Il n'est pas question d'agir, il est nécessaire seulement de cesser d'agir avec une très-grande violence que l'on fait à la nature, qui tend toujours à la liberté et à la perfection.

Comme il n'y a que de la surprise à l'égard de ces désordres, tant dans les princes que leurs ministres, qui ont toujours été bien été intentionnés, leur simple changement de volonté sera la fin de tout le mal, et le commencement d'une opulence générale, et de celle du souverain, par conséquent.

Ils n'ont qu'à souffrir que chaque particulier soit personnellement le fermier du prince à son égard, et que le prix de ce bail n'excède pas la valeur de la ferme ; ce qui arrivant, et ce qui n'est pas inconnu, un fermier ne peut que prendre la fuite et laisser la terre en friche, par où le prince perd pour le moins autant que lui.

Bien loin qu'après qu'un malheureux alambic a fait évaporer une quantité effroyable de biens et de denrées pour former ce fatal précis à son maître, l'impôt perdu par le prince sur les biens anéantis soit remplacé par ceux qui ont causé ce dépérissement, ce qui ne serait pas même à leur pouvoir, c'est justement le contraire, puisqu'ils ne payent pas même leur quote-part d'une juste contribution par rapport à ce qui reste de biens en essence en leurs mains, par cette malheureuse coutume, que la quantité de facultés est une sauvegarde contre les impôts dus au prince, qui ne doivent être exigés ou payés que par ceux qui s'en trouvent et en doivent être accablés.

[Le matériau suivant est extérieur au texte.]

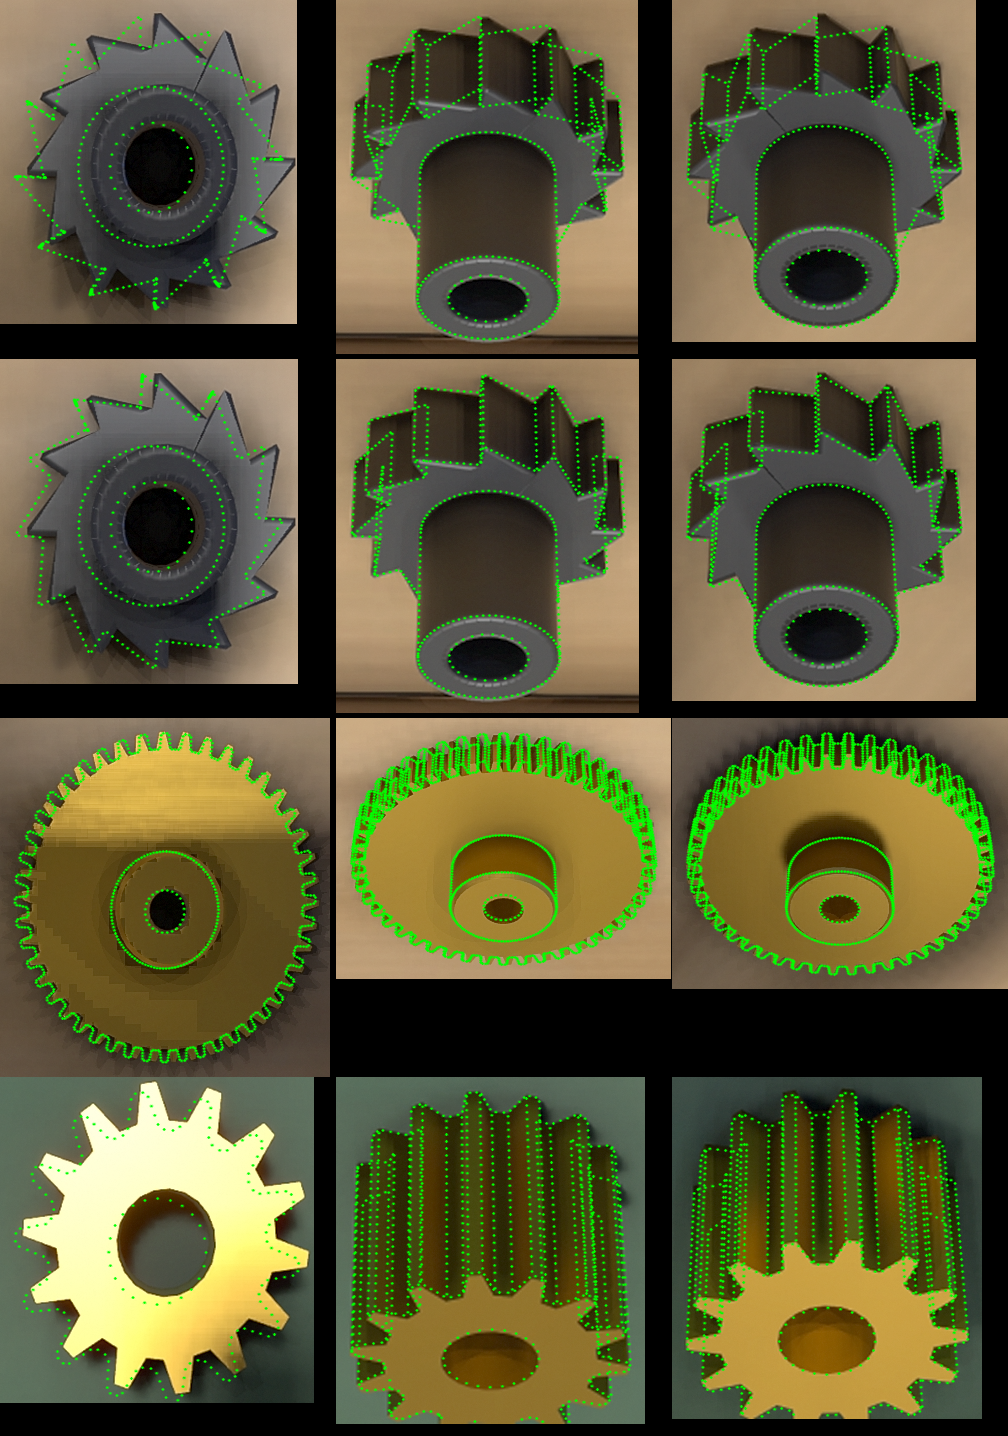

Ainsi l'on voit la perte effroyable qui résulte à un souverain de cette conduite ; mais ce n'est pas tout, ou plutôt ce n'est que la moindre partie du désastre qu'il souffre ; et pour le vérifier, il faut rappeler ce qu'on a dit ci-devant, savoir qu'un écu chez un pauvre ou un très-menu commerçant fait cent fois plus d'effet, ou plutôt de revenu, que chez un riche, par le renouvellement continuel et journalier que souffre cette modique somme chez l'un ; ce qui n'arrive pas à l'égard de l'autre, dans les coffres duquel des quantités bien plus grandes d'argent demeurent des mois et des années entières oiseuses, et par conséquent inutiles, soit par corruption de coeur aveuglé par l'avarice, ou dans l'attente d'un marché plus considérable.

Or, sur cette garde, le roi ou le corps de l'État ne retirent aucune utilité, et ce sont autant de larcins que l'on fait à l'un et à l'autre.

Mais cette somme, comme de mille écus, départie à mille menues gens, aurait fait cent mille mains dans un moindre temps qu'elle n'a résidé dans les coffres de ce riche, ce qui n'aurait pu arriver qu'en faisant par conséquent pour cent mille écus de consommation ; le prince en aurait eu et reçu la dixième partie pour sa part, c'est-à-dire qu'il eût reçu la valeur de dix mille écus sur une somme à l'égard de laquelle il ne reçoit pas un denier par le dérangement de l'usage que l'on en fait, et que l'on augmente et fomente tous les jours, en lui persuadant faussement que c'est pour son utilité particulière que l'on ruine également lui et ses peuples.